As the nation today celebrates Presidents Day, Littleton, long a host to visiting presidents as well as the candidates hoping to succeed them, has a trove of president and candidate photos at its Littleton Area Historical Society museum.

One shows William Howard Taft, the 27th president, standing in a convertible at the square in Lisbon in 1912.

Another, a smiling Richard Nixon, making his second bid for the presidency, at Thayer’s Inn in Littleton in 1968.

And one from 1955 shows Pres. Dwight D. Eisenhower during an event in Franconia Notch - with Hill, a member of his Secret Service protection, right beside him.

“I was in the Sugar Hill Sampler looking around and saw the picture,” Boulanger said Friday. “That’s how I got it.”

The photograph, said Boulanger, was hanging on the wall of the Sampler and under the possession of owner Barbara Serafini, who died in August 2018.

“She had a collection of photos of that event on the wall,” said Boulanger.

She asked Serafini for the Eisenhower photograph with Hill, which Boulanger donated to the museum, but not before she wrote detailed description of the president’s visit and about Hill, who was standing just to the left of Eisenhower.

“Nov. 22, 2013, was the 50th anniversary of Kennedy’s assassination,” wrote Boulanger. “On that date in 1963, Clinton Hill was standing on the running board of the limousine behind Kennedy’s when the shots were fired. At the sound of the first shot, Hill jumped off the running board and raced to the Kennedys’ limousine.
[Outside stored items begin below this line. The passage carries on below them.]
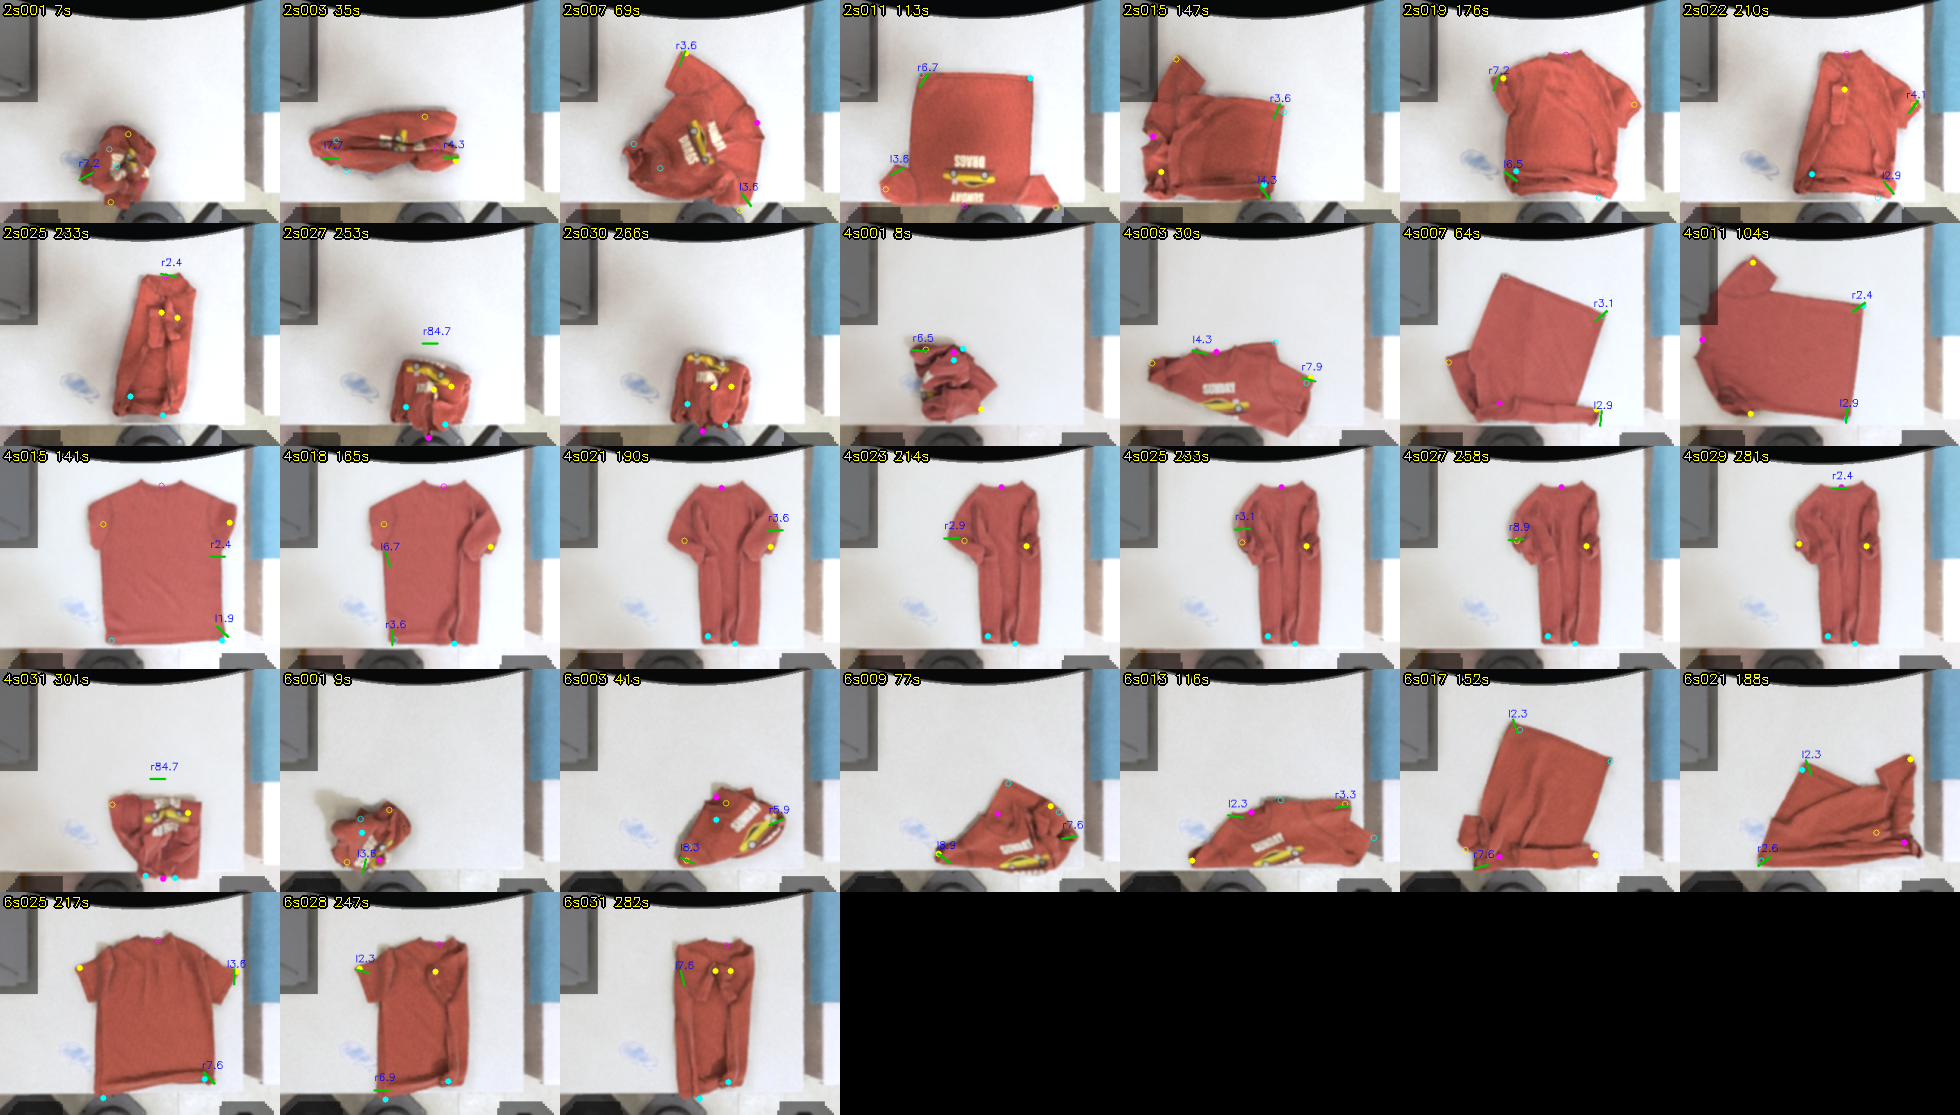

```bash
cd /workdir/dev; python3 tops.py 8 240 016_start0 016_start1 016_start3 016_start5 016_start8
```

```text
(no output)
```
“As he jumped, he heard the sound of another shot and heard the impact,” she wrote. “He was almost on board their limousine at that moment, and so the contents of Kennedy’s head sprayed all over his face and torso at the same time they were sprayed all over Jacqueline Kennedy.”

The scene, captured by TV cameras, riveted a nation and remains vivid more than half a century later.

In her narrative, Boulanger described a more tranquil day, eight years earlier, when Hill and Eisenhower, known as Ike, visited Franconia Notch.

“In 1955, President Eisenhower came to Franconia Notch to be on hand for the 150th anniversary of the first sighting of the Old Man of the Mountains by white men,” she said. “That is when Larry Presby took this picture.”

Taft, Four Decades Earlier

Paul Dovholuk gave to the museum a photograph of Taft, a Republican, that was taken in the square in Lisbon on Oct. 10, 1912.

Taft was running for a second term as president, but was defeated a month later by Democrat Woodrow Wilson.

The caption reads, “William Howard Taft, president of the United States 1908 to 1912, visited Lisbon Oct. 10, 1912, and made a short address to the children at 11 o’clock. A few got the chance to shake hands with him. I - George C. Morgan - was one the lucky ones.”

Sitting beside the standing Taft was his wife, Helen, who right beside him, and a “Mrs. Boardman,” president of the Red Cross Society.

Attendance was estimated at 1,000.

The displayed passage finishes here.